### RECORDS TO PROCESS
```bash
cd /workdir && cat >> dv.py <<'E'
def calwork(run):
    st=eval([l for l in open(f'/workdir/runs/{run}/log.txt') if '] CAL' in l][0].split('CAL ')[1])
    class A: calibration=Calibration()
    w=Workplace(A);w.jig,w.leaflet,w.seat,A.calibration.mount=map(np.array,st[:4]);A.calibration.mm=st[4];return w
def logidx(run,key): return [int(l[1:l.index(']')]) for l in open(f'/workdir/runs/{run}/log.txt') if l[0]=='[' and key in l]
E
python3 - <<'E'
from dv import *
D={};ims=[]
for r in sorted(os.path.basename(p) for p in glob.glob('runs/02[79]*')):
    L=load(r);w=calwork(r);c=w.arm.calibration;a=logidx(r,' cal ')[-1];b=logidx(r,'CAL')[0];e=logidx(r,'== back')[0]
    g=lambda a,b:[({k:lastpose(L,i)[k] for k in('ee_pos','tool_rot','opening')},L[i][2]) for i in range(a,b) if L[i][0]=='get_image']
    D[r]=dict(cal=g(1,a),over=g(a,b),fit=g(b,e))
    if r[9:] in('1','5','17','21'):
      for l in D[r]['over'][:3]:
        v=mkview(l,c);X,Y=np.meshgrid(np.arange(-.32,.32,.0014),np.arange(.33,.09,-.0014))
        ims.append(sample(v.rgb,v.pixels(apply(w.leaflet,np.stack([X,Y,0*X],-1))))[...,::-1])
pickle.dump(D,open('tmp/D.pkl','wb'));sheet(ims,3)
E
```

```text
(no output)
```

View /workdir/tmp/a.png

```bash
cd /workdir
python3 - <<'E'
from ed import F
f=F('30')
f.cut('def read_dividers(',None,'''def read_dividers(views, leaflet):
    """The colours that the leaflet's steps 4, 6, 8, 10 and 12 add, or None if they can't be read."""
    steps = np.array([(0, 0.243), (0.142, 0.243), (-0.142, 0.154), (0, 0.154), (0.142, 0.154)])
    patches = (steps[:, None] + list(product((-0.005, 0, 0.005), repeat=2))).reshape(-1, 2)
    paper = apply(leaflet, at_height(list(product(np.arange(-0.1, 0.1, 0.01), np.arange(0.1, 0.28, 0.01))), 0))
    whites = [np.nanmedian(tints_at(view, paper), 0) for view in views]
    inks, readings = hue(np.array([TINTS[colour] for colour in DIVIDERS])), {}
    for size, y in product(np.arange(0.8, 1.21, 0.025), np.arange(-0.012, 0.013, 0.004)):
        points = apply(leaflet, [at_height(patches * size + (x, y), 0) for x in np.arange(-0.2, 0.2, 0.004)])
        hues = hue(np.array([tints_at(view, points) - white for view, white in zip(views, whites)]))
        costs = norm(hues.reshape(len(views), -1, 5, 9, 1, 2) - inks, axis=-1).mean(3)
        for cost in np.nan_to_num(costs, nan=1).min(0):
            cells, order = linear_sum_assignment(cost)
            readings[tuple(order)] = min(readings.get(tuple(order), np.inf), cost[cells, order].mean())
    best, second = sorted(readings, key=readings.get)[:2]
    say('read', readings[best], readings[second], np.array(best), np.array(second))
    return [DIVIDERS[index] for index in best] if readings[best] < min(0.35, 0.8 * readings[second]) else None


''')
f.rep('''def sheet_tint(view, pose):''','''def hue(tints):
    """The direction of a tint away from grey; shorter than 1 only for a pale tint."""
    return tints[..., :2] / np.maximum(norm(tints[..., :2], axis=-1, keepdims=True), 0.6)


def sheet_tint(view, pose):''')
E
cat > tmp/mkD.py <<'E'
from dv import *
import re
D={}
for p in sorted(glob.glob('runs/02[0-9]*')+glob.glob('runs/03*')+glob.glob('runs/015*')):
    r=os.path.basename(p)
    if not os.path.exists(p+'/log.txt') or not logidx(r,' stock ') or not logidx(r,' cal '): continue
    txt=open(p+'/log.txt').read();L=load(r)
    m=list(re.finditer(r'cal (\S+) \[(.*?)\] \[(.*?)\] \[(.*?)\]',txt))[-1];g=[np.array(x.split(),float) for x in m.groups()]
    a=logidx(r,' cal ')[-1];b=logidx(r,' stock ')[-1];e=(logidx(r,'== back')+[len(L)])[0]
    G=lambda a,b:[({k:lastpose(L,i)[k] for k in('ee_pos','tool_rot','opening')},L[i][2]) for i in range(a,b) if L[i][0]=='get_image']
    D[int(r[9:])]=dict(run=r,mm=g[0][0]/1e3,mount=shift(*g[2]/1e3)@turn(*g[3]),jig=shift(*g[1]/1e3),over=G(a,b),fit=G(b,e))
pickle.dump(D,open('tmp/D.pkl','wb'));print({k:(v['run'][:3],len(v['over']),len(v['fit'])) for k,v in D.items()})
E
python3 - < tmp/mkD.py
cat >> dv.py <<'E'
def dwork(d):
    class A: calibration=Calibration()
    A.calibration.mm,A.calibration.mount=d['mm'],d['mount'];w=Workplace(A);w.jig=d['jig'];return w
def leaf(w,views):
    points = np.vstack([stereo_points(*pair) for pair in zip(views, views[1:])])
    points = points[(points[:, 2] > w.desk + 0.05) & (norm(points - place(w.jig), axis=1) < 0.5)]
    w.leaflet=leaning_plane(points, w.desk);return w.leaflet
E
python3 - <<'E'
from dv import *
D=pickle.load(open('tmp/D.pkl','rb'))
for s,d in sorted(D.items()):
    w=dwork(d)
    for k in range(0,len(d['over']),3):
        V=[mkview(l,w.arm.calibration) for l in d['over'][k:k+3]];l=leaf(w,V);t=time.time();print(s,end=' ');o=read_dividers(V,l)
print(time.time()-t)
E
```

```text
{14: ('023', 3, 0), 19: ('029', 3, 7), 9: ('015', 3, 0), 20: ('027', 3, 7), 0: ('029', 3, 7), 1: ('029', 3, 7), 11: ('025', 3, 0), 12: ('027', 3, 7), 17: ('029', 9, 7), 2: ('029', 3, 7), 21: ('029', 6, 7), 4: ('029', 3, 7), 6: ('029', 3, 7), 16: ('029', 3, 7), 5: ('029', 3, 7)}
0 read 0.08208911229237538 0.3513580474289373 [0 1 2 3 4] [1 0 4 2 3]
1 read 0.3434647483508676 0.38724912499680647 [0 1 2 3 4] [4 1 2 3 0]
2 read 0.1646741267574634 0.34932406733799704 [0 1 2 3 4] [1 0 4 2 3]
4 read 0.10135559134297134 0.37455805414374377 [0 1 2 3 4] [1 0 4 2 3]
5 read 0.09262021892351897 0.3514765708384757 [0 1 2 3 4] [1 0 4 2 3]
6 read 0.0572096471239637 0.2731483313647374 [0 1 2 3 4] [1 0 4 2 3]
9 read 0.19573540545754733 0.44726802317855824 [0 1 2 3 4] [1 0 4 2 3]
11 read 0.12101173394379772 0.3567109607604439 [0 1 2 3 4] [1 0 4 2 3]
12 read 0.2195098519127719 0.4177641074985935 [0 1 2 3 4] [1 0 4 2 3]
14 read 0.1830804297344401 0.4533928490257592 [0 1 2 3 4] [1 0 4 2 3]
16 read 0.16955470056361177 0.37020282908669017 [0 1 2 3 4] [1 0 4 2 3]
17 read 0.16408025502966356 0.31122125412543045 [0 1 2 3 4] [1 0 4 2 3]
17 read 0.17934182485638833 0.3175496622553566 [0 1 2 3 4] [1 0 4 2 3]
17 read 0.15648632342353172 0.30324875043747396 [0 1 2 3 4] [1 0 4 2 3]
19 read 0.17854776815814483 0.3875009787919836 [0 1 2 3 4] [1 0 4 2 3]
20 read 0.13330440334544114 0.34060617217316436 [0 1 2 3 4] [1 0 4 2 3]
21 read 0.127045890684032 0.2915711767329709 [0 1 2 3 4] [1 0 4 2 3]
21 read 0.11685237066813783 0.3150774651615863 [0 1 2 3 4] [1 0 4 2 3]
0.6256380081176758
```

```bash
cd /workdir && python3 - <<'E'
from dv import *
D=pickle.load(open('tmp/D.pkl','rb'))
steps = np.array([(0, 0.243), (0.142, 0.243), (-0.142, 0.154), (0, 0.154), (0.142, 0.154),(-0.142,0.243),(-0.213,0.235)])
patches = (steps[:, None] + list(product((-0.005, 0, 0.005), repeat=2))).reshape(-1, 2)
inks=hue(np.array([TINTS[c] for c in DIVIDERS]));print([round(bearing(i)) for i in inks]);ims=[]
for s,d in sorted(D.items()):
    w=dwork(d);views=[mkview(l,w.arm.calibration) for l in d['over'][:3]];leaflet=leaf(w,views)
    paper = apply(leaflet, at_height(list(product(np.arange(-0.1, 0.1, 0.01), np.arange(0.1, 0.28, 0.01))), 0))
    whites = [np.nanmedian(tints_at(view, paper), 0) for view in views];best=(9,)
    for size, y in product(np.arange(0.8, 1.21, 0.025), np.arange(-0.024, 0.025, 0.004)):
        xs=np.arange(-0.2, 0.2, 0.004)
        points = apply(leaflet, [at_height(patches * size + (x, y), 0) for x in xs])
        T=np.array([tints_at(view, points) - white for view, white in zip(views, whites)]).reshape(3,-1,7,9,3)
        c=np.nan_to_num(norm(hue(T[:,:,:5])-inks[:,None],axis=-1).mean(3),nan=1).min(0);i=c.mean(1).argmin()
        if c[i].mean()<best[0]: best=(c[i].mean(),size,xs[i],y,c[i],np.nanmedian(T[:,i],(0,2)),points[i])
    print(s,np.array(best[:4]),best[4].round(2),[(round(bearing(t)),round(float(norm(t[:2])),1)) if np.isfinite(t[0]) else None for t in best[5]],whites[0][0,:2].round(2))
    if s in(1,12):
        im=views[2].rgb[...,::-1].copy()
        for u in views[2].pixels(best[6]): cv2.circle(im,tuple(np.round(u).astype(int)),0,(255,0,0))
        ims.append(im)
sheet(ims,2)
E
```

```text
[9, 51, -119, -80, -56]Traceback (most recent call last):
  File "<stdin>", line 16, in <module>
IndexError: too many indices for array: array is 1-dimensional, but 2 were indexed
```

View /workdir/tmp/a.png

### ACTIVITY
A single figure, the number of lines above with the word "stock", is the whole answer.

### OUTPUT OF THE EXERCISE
2